We scientists don’t like to use weight to measure mass for one very important reason: your weight isn’t the same everywhere you go! Your weight, the number you get when you stand on a scale, is a measure of how hard gravity is pulling you onto the earth. But what if you’re on the moon, where gravity isn’t as strong? The scale will show a much smaller weight. Or what if, heaven forbid, you decide to weigh yourself while skydiving with a scale that’s falling alongside you? If you’re both falling at the same speed, the scale would say youweighed zero pounds!

No, that doesn’t work very well for scientists, who really need to be able to tell different objects apart no matter where they are or how fast they’re moving. That’s why we use mass, which is a measure of how much matter (the fundamental stuff that everything in the universe is made up of) is in an object. Your mass is always the same, whether you’re on the moon, on Mars, or flying in a spaceship.

Weight is the force of gravity acting on mass. The strength of gravity varies from place to place, so the weight of something can change depending on where you measure it, even if it has the exact same mass. In addition, gravity cannot be measured at all if you are falling or in orbit, because you and everything around you are being acted on by gravity to the exact same extent (i.e. your scale does not have a floor to push down on). As a result, something in orbit has no weight, even though it still has mass.

Mass is not quite the same thing as weight (although for most people we almost never get to experience the difference!). While mass is a fundamental property, weight is measured by the downward force something applies. This means that the strength of gravity (the force pulls us down towards the earth and keeps us from flying off into space every time we jump) will change an objects weight, but not its mass.
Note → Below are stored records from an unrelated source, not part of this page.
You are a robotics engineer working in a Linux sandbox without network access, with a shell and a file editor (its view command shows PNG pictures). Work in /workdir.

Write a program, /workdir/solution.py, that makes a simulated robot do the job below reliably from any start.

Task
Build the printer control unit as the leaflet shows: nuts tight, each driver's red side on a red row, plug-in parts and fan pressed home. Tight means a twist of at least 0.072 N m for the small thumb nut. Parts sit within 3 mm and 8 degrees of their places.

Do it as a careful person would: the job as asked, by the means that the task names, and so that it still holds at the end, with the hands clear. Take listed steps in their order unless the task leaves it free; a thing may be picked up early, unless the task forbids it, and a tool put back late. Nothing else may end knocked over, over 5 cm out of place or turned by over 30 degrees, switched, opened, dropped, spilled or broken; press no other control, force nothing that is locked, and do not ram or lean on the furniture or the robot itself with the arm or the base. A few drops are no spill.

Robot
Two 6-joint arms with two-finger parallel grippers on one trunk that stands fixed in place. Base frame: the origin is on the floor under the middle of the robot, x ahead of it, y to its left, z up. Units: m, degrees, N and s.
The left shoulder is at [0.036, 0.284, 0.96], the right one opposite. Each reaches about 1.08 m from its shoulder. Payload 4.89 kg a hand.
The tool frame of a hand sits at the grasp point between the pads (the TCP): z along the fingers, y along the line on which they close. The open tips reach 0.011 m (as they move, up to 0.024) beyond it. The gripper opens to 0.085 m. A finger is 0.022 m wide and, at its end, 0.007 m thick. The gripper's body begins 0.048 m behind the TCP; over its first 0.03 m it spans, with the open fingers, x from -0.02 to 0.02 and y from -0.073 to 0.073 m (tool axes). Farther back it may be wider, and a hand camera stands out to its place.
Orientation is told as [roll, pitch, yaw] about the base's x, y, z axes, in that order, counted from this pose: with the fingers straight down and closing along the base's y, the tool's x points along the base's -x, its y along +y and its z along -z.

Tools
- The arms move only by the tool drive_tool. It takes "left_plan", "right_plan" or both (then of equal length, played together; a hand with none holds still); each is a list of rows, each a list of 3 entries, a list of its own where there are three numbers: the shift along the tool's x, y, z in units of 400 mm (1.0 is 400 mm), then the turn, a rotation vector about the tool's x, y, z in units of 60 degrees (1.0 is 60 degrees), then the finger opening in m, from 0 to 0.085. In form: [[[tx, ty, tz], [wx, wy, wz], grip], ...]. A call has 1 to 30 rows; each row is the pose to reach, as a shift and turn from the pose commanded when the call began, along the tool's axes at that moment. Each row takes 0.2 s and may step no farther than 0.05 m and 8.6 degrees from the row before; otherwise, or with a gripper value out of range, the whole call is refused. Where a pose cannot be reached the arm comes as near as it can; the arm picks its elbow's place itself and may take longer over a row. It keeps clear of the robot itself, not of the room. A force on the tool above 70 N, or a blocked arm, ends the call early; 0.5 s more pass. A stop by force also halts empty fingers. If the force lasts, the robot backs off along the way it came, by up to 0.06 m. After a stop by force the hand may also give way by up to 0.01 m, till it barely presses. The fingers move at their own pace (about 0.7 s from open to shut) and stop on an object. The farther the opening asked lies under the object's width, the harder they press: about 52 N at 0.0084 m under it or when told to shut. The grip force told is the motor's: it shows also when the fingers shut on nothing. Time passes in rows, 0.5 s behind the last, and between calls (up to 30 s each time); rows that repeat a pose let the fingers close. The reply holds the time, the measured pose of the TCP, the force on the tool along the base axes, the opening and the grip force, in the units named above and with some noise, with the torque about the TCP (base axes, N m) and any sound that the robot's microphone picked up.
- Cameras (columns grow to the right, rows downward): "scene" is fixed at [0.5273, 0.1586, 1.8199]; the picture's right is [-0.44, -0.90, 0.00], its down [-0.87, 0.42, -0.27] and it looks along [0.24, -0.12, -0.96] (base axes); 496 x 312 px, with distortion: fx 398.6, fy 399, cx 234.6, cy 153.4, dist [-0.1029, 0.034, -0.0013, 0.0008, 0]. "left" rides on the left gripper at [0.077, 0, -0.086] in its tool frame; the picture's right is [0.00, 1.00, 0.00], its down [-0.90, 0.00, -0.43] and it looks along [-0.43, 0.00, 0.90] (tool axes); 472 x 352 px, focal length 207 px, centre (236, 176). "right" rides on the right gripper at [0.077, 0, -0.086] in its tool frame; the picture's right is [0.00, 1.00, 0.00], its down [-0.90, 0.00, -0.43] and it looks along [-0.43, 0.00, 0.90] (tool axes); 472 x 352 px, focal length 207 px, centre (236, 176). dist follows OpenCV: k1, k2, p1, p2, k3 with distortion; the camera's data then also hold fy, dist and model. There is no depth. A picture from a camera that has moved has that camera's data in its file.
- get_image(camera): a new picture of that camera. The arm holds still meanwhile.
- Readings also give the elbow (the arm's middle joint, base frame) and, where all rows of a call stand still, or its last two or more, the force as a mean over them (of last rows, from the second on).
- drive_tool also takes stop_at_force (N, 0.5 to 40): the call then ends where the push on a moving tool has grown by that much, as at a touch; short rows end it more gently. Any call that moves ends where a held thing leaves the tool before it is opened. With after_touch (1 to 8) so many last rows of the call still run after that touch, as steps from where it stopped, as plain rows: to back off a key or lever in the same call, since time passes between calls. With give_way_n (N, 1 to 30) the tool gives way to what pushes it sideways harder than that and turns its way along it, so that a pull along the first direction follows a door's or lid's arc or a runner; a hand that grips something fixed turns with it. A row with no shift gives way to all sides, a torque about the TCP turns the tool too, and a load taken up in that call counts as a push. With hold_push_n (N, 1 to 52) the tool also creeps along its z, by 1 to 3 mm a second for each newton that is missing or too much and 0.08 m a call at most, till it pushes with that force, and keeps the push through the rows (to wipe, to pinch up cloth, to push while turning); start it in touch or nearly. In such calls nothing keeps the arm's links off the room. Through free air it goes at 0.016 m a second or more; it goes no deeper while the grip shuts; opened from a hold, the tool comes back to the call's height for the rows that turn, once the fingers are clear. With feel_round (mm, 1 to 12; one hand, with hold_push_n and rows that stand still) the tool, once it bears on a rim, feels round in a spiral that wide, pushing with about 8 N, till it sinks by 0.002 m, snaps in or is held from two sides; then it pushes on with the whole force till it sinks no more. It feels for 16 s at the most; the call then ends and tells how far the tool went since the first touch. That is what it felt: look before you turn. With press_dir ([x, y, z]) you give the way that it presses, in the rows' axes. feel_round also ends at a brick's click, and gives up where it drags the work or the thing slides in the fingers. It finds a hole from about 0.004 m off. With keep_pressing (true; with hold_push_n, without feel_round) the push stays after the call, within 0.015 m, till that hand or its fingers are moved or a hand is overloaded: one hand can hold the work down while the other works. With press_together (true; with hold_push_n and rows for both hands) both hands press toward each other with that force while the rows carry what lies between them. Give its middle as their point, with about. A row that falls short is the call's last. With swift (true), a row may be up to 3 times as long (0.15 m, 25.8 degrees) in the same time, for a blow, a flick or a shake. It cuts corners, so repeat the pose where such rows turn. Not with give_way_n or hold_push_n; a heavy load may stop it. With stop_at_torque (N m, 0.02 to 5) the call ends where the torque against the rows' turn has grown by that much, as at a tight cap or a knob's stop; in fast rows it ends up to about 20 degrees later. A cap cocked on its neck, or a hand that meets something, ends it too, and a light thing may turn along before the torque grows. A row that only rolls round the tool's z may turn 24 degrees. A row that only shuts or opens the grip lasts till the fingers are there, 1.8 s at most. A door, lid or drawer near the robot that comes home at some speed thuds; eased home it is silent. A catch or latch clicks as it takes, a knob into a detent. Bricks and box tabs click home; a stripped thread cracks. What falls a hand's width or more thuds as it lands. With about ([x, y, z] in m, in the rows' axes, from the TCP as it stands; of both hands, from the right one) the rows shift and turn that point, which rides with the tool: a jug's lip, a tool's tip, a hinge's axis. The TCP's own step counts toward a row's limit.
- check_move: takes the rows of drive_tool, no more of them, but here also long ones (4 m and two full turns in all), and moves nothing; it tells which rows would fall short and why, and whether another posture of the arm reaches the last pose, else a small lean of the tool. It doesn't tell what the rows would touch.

Everyone on earth experiences roughly the same amount of gravity. But if you go to a different planet, or even into outer space, the gravity can change a lot. If you weigh 85 pounds on earth, you would weigh only 14.1 pounds on the moon! In contrast, your mass would still be 38.6 kg no matter where you are.

Mass and weight are proportional (meaning they have a constant ratio between them and can be easily compared) but they do not measure the same property of a material. Mass is the property of matter that resists forces to move it, also referred to as inertia. Something that has more mass will require more energy to move, in all circumstances. Weight specifically refers to the force on an object’s mass due to gravity.

The two most common units to measure “heaviness” actually measure different properties: the metric kilogram is a unit of mass while the Imperial pound is a unit of weight (force). In most circumstances, mass and weight can be used interchangeably, since the force due to gravity can be considered constant on the surface of the Earth. They are separated by a constant factor, the acceleration due to gravity (~ 10 m/s² in the metric system).

Fun facts: the unit of force in the metric system is the Newton (named after the scientist, Sir Isaac Newton) and the unit of mass in the Imperial system is the slug… which may be why saying “pound” is more popular.

Measuring the weight of an object is the easiest way to obtain the mass, since the acceleration due to gravity is already known. You want to consider mass and weight separately if you are attempting to move an object against the pull of gravity or operating far away the surface of the Earth. On the moon, for example, objects weigh a tenth of what they do on Earth but still resist being moved to the same degree.